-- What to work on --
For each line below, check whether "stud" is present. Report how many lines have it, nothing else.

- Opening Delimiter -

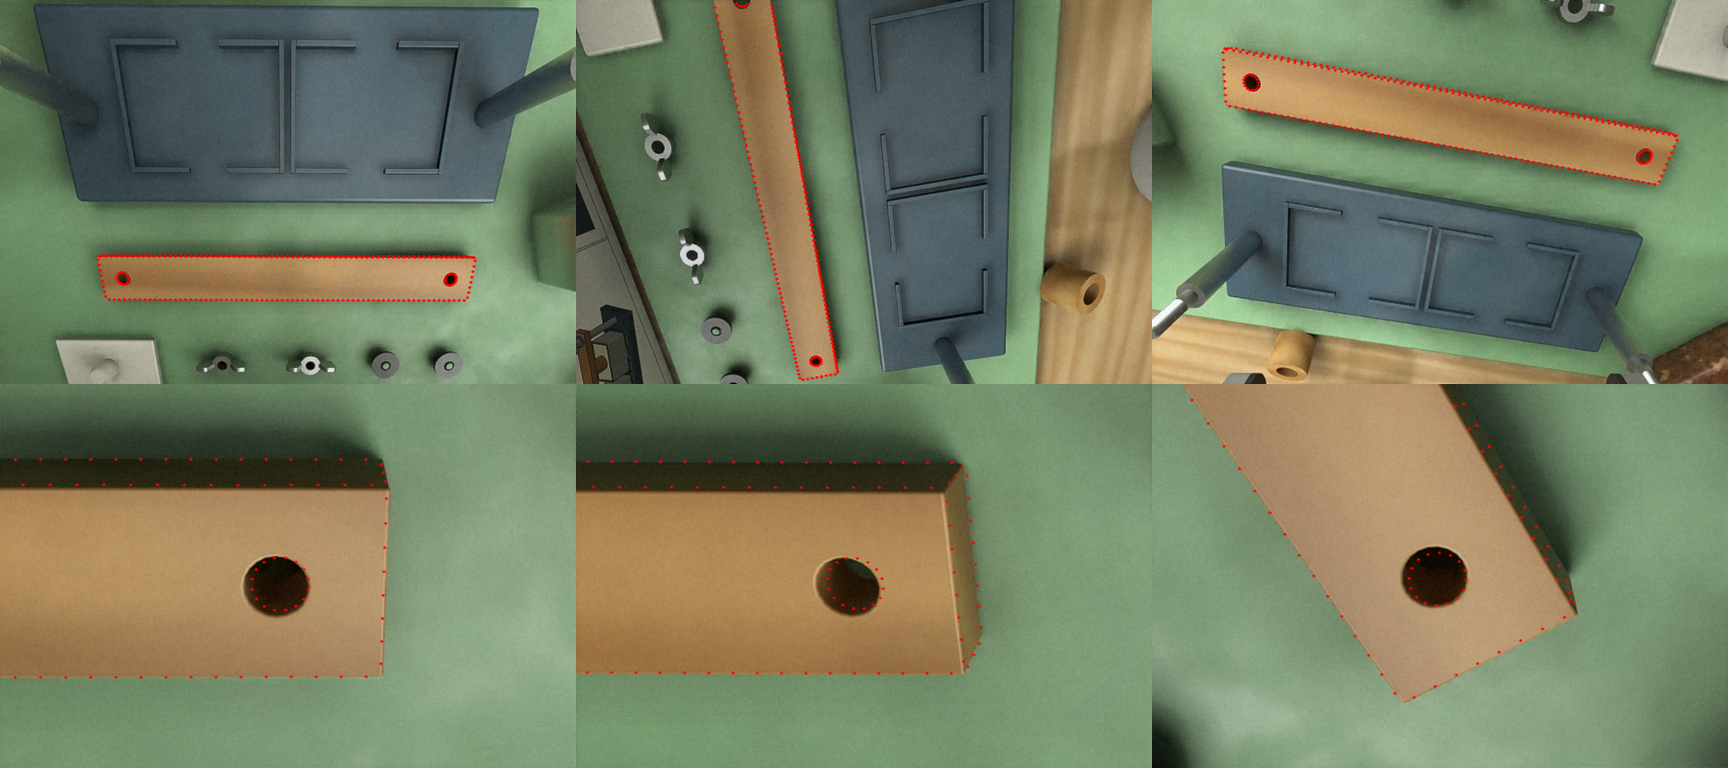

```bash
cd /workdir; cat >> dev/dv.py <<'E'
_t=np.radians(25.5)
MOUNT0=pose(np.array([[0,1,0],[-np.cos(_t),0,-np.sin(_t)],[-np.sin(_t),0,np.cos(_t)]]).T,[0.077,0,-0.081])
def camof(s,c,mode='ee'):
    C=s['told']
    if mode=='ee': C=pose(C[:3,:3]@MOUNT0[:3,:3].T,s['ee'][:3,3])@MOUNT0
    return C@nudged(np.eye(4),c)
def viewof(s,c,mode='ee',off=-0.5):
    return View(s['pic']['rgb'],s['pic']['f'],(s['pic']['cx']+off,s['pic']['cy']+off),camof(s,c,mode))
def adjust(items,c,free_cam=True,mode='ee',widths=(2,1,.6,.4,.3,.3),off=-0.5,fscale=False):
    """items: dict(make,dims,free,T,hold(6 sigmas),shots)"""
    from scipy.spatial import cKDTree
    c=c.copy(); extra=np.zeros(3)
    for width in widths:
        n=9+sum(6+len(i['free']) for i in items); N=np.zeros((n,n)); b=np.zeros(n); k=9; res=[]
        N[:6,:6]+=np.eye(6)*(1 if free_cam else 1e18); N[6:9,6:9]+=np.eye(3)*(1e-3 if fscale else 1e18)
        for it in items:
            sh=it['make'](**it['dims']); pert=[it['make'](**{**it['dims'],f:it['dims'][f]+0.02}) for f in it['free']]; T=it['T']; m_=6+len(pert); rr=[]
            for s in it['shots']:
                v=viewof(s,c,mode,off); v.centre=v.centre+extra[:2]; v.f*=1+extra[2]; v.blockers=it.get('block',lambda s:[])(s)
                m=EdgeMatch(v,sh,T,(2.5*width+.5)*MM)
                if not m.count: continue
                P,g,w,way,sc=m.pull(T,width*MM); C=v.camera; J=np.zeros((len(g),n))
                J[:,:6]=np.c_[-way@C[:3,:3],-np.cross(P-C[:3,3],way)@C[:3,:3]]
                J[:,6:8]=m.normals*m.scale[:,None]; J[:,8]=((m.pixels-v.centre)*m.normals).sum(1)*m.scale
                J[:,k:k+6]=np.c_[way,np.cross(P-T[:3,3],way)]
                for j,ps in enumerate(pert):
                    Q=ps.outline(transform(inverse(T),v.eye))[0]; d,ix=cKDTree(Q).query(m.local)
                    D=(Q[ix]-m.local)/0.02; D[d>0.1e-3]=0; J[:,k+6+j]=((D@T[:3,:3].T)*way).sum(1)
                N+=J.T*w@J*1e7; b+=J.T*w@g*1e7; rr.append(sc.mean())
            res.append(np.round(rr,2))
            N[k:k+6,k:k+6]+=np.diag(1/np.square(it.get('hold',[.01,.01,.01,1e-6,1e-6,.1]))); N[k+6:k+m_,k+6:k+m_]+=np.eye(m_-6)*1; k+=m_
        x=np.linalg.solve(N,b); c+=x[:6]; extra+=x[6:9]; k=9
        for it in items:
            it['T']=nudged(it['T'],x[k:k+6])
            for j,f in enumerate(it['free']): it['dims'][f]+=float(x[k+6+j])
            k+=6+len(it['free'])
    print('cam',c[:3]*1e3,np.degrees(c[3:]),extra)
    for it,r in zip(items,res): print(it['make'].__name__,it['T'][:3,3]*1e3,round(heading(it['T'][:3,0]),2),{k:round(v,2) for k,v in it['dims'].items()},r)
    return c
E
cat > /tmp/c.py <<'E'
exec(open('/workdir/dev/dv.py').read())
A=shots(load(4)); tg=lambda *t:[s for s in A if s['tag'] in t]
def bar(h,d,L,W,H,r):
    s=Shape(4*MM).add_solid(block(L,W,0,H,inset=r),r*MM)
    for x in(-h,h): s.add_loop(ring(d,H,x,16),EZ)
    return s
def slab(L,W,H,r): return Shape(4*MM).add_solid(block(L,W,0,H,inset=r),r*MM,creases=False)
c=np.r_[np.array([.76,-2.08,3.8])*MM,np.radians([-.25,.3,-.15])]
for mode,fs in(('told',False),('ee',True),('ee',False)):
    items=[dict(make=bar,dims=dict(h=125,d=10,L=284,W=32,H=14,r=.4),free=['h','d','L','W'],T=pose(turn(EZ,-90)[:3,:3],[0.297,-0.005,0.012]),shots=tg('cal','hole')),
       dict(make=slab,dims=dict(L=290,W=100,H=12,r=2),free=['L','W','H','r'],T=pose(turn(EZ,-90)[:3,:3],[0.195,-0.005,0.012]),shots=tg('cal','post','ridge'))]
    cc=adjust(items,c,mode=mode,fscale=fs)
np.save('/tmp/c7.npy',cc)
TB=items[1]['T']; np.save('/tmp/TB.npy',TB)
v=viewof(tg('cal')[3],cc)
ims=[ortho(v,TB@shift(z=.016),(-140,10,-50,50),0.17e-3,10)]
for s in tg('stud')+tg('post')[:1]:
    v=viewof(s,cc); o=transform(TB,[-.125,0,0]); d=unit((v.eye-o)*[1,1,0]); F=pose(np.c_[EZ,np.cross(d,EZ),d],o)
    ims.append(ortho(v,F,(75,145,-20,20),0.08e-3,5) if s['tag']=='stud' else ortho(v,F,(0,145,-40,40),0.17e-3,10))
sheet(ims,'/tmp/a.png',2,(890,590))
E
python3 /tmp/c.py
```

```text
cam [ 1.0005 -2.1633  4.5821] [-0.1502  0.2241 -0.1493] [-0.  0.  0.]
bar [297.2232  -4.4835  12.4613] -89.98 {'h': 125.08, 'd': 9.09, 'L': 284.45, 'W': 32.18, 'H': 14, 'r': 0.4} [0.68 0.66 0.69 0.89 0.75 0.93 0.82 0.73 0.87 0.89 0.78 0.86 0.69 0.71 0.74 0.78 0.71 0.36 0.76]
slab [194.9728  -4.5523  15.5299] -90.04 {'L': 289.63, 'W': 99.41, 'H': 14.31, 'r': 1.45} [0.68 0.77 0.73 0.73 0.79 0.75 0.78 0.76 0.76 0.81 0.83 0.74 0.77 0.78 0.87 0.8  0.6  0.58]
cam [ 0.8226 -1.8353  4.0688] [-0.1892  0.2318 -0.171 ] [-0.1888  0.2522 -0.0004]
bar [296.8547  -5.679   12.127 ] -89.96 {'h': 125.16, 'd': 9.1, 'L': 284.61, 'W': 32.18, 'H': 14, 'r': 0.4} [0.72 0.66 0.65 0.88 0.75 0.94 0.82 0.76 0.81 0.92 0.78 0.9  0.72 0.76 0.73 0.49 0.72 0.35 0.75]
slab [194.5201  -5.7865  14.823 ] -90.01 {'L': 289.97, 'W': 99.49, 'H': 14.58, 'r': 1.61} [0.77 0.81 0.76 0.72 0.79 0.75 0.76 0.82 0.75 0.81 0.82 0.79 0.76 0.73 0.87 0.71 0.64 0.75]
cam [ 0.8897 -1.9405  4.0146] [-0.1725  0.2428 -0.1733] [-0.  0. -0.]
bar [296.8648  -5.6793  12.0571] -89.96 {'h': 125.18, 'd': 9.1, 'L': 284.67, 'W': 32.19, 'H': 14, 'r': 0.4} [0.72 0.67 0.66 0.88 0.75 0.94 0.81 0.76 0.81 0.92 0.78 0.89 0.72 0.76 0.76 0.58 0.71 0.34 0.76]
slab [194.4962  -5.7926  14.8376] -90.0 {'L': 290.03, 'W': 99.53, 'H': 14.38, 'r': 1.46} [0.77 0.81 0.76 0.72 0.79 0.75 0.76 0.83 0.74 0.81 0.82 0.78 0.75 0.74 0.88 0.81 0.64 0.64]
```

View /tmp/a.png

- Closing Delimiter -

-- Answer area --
2